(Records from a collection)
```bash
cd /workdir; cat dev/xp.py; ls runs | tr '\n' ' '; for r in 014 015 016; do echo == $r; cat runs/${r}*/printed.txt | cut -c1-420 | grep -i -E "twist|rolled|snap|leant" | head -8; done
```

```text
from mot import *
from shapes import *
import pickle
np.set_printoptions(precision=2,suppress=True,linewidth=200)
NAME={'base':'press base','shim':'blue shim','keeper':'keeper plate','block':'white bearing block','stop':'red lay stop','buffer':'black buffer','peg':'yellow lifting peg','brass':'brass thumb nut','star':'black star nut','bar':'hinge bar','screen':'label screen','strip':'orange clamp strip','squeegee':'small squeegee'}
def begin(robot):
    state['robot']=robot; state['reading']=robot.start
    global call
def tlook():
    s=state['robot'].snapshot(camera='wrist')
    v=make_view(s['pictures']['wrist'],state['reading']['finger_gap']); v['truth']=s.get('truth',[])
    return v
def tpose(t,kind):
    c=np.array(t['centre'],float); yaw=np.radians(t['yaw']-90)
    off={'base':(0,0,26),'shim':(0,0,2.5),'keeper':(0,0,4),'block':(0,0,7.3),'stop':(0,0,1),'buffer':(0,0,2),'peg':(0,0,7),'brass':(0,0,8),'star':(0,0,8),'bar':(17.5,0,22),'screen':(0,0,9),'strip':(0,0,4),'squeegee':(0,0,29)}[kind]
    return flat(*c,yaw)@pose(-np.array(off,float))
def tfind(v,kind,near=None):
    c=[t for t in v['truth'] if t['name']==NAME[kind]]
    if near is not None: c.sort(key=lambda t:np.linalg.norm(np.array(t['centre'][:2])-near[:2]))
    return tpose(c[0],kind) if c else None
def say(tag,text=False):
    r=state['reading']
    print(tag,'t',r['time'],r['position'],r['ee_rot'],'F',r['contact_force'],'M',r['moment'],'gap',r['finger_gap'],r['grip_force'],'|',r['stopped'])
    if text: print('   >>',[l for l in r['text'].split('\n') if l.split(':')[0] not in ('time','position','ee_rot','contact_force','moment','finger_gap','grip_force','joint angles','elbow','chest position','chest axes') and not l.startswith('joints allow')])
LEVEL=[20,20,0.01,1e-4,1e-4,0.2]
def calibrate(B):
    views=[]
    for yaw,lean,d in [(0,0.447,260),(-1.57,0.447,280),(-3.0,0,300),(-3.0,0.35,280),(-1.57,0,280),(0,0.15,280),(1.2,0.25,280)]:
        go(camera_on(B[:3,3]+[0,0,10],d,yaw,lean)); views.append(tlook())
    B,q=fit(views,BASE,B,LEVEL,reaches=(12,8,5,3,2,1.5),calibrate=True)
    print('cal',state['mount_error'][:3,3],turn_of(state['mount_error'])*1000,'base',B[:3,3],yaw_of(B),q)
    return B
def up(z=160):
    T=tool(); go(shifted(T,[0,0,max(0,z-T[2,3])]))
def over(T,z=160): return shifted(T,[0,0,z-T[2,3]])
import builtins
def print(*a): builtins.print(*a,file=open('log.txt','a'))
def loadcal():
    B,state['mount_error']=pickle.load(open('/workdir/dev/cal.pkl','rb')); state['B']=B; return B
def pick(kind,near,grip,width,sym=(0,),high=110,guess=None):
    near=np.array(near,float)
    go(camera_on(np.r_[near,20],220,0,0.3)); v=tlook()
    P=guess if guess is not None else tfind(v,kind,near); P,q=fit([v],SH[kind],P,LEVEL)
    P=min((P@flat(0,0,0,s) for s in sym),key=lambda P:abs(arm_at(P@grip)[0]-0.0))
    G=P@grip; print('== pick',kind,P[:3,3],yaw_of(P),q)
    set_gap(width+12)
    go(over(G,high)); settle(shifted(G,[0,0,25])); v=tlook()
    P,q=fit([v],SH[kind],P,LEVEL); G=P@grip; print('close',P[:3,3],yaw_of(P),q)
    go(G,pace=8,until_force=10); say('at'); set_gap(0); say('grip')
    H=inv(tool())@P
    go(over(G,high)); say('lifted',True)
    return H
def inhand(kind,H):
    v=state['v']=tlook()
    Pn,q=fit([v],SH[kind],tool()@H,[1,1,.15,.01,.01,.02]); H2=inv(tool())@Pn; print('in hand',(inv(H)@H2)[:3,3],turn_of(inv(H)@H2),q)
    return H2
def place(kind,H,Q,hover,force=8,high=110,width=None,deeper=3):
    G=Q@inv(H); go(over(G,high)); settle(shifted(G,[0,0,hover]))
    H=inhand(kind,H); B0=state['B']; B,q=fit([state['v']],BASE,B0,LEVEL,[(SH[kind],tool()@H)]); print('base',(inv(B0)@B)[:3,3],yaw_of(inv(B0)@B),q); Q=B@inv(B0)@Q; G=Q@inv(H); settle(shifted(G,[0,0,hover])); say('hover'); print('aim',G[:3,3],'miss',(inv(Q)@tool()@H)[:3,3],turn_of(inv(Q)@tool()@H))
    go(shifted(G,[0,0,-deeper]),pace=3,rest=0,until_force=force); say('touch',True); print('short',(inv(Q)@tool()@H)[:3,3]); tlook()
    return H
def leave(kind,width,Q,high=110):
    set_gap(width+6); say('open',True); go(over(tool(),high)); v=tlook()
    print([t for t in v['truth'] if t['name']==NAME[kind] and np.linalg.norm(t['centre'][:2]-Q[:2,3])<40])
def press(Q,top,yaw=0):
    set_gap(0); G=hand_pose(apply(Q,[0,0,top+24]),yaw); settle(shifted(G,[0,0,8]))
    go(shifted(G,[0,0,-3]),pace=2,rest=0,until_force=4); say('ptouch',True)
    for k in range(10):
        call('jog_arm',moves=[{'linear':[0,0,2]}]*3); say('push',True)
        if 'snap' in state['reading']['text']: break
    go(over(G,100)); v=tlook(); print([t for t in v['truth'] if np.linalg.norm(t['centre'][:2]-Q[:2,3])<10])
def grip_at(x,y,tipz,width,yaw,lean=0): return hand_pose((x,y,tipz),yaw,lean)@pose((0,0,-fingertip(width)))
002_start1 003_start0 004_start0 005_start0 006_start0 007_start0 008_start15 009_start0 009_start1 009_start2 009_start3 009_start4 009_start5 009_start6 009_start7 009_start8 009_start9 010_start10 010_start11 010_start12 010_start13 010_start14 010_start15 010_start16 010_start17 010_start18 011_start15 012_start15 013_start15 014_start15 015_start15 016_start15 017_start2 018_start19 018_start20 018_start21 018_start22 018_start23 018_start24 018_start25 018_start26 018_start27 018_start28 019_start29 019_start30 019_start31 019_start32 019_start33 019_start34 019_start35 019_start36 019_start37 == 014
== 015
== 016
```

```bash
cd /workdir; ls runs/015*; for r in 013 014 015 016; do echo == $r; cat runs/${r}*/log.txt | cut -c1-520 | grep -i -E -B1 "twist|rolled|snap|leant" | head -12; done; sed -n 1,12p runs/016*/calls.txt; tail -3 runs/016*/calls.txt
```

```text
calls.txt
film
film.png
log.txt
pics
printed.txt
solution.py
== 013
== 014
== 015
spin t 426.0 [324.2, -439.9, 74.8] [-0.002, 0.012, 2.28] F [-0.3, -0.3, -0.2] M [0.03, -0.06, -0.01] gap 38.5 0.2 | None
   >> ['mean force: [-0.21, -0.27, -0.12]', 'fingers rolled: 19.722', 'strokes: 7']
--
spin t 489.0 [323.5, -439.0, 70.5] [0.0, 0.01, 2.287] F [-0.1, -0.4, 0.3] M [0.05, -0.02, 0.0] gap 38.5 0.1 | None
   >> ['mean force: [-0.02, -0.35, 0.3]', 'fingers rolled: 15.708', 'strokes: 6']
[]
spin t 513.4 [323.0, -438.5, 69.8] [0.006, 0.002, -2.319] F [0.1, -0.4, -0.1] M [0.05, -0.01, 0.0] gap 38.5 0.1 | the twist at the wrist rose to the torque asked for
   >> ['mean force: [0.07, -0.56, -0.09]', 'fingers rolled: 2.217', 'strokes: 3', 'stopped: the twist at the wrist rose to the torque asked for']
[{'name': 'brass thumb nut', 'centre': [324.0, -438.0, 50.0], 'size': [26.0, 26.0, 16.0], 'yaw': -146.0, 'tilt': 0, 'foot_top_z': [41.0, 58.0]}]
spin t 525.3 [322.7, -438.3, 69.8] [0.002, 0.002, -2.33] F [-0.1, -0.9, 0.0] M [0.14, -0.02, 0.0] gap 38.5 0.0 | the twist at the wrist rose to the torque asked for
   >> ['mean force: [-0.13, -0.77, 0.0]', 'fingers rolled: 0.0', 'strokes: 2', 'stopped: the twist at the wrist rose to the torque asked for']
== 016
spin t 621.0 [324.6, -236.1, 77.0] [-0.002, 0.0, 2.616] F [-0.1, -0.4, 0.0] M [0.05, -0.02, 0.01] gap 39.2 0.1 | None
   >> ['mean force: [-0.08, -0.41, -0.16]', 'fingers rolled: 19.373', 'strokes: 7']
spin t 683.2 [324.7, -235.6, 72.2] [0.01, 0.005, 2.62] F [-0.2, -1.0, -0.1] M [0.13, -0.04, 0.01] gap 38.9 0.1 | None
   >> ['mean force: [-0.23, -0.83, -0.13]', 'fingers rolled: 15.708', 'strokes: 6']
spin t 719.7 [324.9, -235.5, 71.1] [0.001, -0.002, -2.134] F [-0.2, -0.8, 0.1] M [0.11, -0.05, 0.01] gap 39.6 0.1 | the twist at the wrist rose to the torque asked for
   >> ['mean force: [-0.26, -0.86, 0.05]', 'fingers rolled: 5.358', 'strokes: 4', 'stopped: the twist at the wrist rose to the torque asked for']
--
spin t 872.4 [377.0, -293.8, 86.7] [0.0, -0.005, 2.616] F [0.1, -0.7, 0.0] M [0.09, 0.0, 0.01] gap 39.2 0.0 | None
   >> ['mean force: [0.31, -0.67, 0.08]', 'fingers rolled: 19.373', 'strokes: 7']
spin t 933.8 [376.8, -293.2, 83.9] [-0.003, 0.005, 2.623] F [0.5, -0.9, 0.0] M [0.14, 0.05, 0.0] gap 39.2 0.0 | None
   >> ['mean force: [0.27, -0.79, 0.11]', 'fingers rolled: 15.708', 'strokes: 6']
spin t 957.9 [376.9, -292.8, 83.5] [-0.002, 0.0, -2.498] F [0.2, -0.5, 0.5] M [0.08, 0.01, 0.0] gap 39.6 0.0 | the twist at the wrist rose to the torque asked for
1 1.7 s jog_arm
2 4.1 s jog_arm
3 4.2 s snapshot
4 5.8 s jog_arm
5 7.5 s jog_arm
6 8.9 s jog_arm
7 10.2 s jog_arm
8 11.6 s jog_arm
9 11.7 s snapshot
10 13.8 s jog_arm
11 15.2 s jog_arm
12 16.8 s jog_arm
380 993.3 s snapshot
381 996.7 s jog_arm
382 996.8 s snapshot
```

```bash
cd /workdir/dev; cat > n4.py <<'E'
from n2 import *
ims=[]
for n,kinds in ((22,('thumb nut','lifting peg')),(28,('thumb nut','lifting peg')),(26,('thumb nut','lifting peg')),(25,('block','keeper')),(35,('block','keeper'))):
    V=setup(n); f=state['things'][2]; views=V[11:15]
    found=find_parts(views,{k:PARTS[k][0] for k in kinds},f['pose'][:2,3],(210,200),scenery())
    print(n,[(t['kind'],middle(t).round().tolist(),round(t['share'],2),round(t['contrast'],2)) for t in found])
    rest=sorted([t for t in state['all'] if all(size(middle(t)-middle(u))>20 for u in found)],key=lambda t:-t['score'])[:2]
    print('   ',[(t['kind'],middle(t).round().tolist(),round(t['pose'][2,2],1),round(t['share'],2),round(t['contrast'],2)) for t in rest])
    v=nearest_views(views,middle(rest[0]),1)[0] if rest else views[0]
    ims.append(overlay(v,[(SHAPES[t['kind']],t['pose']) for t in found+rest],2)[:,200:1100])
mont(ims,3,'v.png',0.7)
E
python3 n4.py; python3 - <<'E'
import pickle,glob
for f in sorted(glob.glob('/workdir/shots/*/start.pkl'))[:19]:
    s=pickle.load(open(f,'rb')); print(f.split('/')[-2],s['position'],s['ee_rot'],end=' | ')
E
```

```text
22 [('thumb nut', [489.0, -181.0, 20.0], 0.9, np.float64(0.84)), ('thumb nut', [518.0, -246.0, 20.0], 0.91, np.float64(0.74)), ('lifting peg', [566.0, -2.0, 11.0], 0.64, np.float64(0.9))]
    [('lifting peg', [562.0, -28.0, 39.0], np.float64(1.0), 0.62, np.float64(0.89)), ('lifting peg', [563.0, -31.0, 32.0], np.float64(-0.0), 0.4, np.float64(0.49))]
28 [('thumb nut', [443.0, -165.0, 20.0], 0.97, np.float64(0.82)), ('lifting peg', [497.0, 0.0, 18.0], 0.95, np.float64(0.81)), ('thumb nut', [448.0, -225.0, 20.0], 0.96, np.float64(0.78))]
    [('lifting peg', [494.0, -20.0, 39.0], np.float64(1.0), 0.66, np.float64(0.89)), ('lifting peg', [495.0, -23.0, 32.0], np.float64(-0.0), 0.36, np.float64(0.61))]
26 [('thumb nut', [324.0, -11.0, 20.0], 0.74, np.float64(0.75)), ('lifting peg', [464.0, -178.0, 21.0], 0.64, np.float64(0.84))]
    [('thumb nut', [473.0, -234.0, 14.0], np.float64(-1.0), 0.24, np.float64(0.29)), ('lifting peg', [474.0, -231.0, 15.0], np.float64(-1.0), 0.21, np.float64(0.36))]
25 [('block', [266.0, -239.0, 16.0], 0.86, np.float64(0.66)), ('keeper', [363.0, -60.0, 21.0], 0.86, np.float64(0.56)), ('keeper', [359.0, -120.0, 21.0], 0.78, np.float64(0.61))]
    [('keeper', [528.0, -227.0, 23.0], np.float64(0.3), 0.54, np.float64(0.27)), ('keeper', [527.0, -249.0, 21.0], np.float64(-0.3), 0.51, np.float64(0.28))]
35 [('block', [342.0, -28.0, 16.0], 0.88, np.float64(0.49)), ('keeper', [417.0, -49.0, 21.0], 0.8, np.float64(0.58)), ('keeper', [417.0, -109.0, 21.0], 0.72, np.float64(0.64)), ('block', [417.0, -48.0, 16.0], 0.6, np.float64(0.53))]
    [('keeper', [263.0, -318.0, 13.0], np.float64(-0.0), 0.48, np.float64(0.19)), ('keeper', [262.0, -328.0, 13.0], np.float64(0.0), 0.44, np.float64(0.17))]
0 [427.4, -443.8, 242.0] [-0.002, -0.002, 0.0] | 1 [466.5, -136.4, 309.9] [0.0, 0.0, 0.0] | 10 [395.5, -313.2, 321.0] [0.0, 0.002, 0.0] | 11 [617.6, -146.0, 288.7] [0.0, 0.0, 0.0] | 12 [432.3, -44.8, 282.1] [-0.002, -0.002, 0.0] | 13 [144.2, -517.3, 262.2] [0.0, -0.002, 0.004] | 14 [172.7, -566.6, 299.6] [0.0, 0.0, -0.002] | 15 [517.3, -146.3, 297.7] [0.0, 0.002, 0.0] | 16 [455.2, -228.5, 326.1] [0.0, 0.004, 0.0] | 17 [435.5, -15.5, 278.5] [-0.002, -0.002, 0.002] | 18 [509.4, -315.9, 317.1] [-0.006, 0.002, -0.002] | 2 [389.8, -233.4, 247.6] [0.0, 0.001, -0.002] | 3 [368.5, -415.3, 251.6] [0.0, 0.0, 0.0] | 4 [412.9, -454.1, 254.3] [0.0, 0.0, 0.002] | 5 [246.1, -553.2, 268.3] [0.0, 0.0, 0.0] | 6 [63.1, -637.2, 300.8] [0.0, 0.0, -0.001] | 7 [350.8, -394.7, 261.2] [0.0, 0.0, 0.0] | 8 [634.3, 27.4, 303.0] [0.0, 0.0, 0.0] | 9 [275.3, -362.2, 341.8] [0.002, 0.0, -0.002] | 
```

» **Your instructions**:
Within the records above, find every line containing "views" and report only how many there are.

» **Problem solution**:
6